もし携帯電話で手の動きに基づいて友人に絵文字を送ることができるとしたらどうですか?
その夢がついに現実となりました。 このソリューションは、STのマルチゾーンToF(Time-of-Flight)測距センサを使用するもので、カメラは不要です。 AIアルゴリズムはSTM32マイクロコントローラ上で動作するため、複雑な処理が不要で、しかも低消費電力です。
独自のハンド・ポスチャを定義し、データセットを収集し、AIモデルを学習させることでアプリケーションを開発できます。
アプローチ
開発プロセスは、以下のステップに基づきます。
- まず、独自のハンド・ポスチャを定義します。
- 8 x 8マルチゾーンToF測距センサ(VL53L5CX、VL53L7CX、VL53L8CXなど)からの距離および信号データを使用して、数人のユーザからデータセットを収集します。
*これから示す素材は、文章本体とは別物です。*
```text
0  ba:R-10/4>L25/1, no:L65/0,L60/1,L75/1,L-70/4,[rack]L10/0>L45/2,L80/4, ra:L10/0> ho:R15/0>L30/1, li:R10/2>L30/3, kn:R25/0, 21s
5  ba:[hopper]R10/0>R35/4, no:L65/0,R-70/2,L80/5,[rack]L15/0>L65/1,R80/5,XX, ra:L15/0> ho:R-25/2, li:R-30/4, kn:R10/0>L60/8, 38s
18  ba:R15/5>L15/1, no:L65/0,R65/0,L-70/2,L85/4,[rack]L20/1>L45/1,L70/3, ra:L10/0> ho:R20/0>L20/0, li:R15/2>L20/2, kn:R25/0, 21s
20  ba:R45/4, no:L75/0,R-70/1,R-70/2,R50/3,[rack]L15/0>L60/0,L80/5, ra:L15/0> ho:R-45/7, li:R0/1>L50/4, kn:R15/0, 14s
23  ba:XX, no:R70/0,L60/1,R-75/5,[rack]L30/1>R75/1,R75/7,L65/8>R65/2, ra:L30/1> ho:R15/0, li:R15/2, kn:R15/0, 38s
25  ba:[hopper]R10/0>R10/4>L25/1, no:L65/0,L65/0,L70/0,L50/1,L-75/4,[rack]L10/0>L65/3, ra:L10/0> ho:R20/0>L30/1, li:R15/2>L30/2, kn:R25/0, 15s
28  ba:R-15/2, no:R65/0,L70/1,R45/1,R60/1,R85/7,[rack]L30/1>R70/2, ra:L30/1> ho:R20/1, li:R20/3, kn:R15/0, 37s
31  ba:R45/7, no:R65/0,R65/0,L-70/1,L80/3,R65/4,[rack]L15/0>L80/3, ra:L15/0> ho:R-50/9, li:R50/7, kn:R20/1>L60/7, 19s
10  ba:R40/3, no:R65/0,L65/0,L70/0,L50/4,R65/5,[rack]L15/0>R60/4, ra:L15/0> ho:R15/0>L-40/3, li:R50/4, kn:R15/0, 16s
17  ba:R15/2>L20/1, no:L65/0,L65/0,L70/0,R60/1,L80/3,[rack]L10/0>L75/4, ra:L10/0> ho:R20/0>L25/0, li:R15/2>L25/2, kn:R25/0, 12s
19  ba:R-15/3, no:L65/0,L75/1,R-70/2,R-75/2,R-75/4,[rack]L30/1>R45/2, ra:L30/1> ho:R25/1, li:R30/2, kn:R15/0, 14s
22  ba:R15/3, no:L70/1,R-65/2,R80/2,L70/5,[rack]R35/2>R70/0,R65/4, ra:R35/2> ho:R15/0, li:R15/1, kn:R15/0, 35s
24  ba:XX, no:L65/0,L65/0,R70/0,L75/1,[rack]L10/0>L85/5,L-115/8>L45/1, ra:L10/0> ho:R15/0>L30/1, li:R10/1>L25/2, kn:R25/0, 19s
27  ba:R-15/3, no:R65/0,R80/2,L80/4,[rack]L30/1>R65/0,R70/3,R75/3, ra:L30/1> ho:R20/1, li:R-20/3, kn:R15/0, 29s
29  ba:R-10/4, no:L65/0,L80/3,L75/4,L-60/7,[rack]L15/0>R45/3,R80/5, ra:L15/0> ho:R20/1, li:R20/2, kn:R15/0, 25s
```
- STM32 Model zooからの学習スクリプトでAIネットワークを学習させます。
- STM32Cube.AI Developer CloudまたはSTM32 Model zooに含まれる「Hand Posture Getting Started」を使用して、選択したSTM32マイクロコントローラにAIモデルを実装します。
このアプローチによりアプリケーションを素早く開発できることに加え、ハンド・ポスチャの自由度が高く、しかもメモリ使用量と消費電力を抑えることができます。
ToF測距センサは、アプリケーションに応じてユーザの前に(PC、満足度調査ボックス)、天井に向けて(調理台)、または移動物体に固定して(スマート・グラス)設置できます。
センサ
データ
データフォーマット
8 x 8測定距離および信号レート
アプリケーションや反応性に合わせた周波数
結果
モデル CNN 2D
メモリ・フットプリント
使用Flashメモリ: 29KB(重みデータ)
使用RAM: 3KB(アクティベーション・バッファ)
精度 96.4%
性能(STM32F401 @ 84MHz使用時)
推論時間: 1.5ms
混同行列
モデル・リポジトリ ST Edge AI Model Zoo
リファレンスAIモデル群は、付属の実装スクリプトを使用してSTの機器上で動作するよう最適化されています。Model zooはAIの機能を組込みアプリケーションへ追加するための価値あるリソースです。
コード最適化ツール STM32Cube.AI
無償のSTM32Cube拡張パッケージX-CUBE-AIにより、ニューラル・ネットワークや機械学習モデルといった学習済みAIアルゴリズムを、STM32に最適化されたCコードへ自動変換できます。
対応製品 STM32F4シリーズ
Arm® Cortex®-Mベース32bitマイコンのSTM32ファミリは、マイコン・ユーザに高いレベルの自由を提供します。完全統合性および開発の容易さを維持しながら、高性能、リアルタイム性能、豊富な機能、デジタル信号処理、低消費電力 / 低電圧駆動、およびコネクティビティを兼ね備えた製品を提供します。